Туннельный синдром

27.12.2018 НеврологияПсихиатрия  Нет комментариев

Туннельный синдром

Туннельный синдром – весьма точное и емкое название болезненной неврологической патологии: ущемления нерва в канале, через который этот нерв пролегает. Действительно, при определенных неблагоприятных условиях нерв оказывается в капкане, словно поезд, зажатый просевшим туннелем. Сдавленный, опухающий и воспаляющийся проводник начинает посылать в мозг сигналы бедствия, которые мы воспринимаем как боль или иные дискомфортные ощущения.

Поскольку такая структурная конфигурация – нерв, проходящий через костный, хрящевой или мышечно-связочный канал – встречается в очень многих зонах человеческого организма, локализация туннельного синдрома теоретически может быть самой разной, и на практике встречаются различные его варианты.

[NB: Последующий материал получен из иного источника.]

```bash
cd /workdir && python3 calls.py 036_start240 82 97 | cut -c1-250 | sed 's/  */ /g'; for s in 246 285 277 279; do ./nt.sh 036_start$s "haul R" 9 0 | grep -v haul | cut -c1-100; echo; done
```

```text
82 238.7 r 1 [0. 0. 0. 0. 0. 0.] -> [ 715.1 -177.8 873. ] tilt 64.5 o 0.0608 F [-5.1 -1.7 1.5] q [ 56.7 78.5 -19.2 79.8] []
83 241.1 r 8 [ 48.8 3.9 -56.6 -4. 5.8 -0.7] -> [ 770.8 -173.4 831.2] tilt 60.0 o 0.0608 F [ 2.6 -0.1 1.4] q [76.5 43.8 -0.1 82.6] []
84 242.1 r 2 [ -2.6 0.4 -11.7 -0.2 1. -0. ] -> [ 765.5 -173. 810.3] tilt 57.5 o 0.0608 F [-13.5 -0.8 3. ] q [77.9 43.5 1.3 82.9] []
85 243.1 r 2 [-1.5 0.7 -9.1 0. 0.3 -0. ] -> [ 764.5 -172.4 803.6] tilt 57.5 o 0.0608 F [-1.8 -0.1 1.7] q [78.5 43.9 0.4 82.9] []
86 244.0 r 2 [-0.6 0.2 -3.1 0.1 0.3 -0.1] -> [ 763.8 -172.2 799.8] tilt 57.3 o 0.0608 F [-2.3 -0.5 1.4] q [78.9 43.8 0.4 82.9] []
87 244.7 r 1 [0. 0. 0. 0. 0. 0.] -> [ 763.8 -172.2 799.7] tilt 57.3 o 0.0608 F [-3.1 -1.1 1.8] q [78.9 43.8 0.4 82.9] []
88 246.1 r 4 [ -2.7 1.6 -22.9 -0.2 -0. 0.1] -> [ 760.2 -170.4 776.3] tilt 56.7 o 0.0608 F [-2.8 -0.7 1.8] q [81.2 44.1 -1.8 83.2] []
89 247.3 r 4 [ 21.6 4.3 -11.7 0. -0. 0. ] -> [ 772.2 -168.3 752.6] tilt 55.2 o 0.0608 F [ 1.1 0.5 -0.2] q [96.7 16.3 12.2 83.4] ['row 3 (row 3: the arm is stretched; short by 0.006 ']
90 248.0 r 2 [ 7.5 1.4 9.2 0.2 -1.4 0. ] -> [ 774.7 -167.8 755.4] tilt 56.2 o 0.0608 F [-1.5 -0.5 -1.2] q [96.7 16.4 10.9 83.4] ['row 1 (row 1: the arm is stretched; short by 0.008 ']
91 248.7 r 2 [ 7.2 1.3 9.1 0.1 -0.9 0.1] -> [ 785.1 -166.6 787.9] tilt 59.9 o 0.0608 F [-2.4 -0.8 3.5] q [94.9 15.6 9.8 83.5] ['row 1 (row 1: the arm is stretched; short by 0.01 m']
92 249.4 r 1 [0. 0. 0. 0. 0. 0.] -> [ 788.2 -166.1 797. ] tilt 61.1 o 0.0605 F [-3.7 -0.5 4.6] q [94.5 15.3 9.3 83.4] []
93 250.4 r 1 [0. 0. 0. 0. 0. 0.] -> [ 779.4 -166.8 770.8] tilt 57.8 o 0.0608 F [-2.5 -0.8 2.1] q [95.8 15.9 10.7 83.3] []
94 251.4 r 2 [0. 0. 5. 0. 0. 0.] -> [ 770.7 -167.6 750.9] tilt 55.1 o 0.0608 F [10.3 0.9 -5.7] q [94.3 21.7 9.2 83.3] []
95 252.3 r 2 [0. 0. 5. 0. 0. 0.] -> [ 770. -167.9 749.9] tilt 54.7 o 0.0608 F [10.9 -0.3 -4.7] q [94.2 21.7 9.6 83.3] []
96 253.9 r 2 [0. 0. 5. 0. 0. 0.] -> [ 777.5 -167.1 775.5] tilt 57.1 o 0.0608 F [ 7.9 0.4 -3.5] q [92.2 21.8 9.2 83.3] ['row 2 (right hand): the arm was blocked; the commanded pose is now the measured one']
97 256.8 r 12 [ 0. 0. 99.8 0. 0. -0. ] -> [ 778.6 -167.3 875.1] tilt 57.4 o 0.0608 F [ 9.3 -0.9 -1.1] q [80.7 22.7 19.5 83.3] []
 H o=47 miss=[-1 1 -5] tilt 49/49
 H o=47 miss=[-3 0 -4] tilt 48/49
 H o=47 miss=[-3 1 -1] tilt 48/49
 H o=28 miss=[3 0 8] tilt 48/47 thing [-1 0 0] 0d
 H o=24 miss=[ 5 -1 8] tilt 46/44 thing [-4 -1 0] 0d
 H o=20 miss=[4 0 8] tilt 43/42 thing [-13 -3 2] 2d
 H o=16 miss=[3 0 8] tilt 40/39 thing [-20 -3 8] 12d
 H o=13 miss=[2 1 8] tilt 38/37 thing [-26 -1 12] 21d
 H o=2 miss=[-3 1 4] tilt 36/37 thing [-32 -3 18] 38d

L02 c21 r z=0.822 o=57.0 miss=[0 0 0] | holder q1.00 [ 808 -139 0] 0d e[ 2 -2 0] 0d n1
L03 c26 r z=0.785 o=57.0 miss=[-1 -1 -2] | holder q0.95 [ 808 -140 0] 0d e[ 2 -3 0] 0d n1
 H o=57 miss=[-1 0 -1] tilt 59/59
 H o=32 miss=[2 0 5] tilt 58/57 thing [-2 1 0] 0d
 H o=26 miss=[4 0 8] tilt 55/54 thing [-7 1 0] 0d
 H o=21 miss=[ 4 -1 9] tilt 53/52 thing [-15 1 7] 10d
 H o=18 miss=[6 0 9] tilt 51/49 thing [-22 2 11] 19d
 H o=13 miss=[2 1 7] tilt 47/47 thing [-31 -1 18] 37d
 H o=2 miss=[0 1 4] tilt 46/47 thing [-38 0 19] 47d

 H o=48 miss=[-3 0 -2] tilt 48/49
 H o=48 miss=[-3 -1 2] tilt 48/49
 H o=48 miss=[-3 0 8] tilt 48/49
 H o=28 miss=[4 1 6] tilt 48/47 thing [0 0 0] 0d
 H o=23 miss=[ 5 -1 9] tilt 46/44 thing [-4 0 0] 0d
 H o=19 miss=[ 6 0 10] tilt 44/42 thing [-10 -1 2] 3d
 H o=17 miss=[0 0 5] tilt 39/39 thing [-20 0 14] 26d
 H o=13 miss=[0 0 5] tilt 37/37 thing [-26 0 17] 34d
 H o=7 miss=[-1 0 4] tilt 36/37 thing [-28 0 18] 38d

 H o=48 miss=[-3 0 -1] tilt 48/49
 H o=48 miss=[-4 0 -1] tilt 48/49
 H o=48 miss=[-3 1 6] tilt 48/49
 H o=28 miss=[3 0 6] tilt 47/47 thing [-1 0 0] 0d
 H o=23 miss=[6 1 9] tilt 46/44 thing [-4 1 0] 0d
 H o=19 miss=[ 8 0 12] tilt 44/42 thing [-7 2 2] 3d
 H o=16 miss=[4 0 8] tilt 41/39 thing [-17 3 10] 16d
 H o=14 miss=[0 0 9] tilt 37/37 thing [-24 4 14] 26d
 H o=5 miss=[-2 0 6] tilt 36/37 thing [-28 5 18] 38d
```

Однако в последнее время сам термин «туннельный синдром» стал устойчиво и однозначно ассоциироваться с синдромом карпальным, или запястным, доля которого в объеме такой патологии значительно преобладает и будет, судя по всему, возрастать и дальше. Уже сейчас его распространенность достигает 3% от общей популяции, а в группах риска 5% (см.ниже). Частота встречаемости зависит от расы (чаще болеет европеоидная), пола (по разным оценкам, заболеваемость среди женщин от трех до десяти раз выше) и возраста (карпальная невропатия может манифестировать в любом возрасте, но статистически чаще это происходит у взрослых и пожилых людей).

Так называемый срединный нерв, ответвления которого иннервируют пальцы руки (кроме мизинца), входит в ладонь через запястье, где с трех сторон он окружен костной тканью, а с четвертой – запястной поперечной связкой.

Соответственно, при сужении этого прохода, например, за счет отека сухожилия или самого нерва, срединный нерв зажимается в позиции постоянного на него давления. К основным причинам и факторам риска карпального туннельного синдрома относятся:

фоновые хронические системные заболевания (сахарный диабет, ревматоидный артрит и пр.);
избыточная масса тела;
костные мозоли, обусловленные пережитыми травмами или переломами;
табакокурение (фактор нарушения гемодинамики и кровоснабжения в дистальных отделах конечностей);
период гестации (вынашивания беременности).
Однако главным фактором, обусловившим столь широкое распространение и печальную известность запястного синдрома, является постоянное монотонное напряжение в руке, либо стереотипные, повторяющиеся и связанные с хронической микротравматизацией кисти ручные операции в некоторых видах профессий. Прежде всего, это работа с компьютерной клавиатурой: в классической позе, сидя за столом и, скажем, набирая текст в течение нескольких часов кряду, человек создает себе идеальные условия для развития туннельного запястного синдрома. Следует заметить, что к тем или иным невропатиям туннельного типа предрасполагают также многие другие профессии, в частности, сельскохозяйственные, горнодобывающие и пр.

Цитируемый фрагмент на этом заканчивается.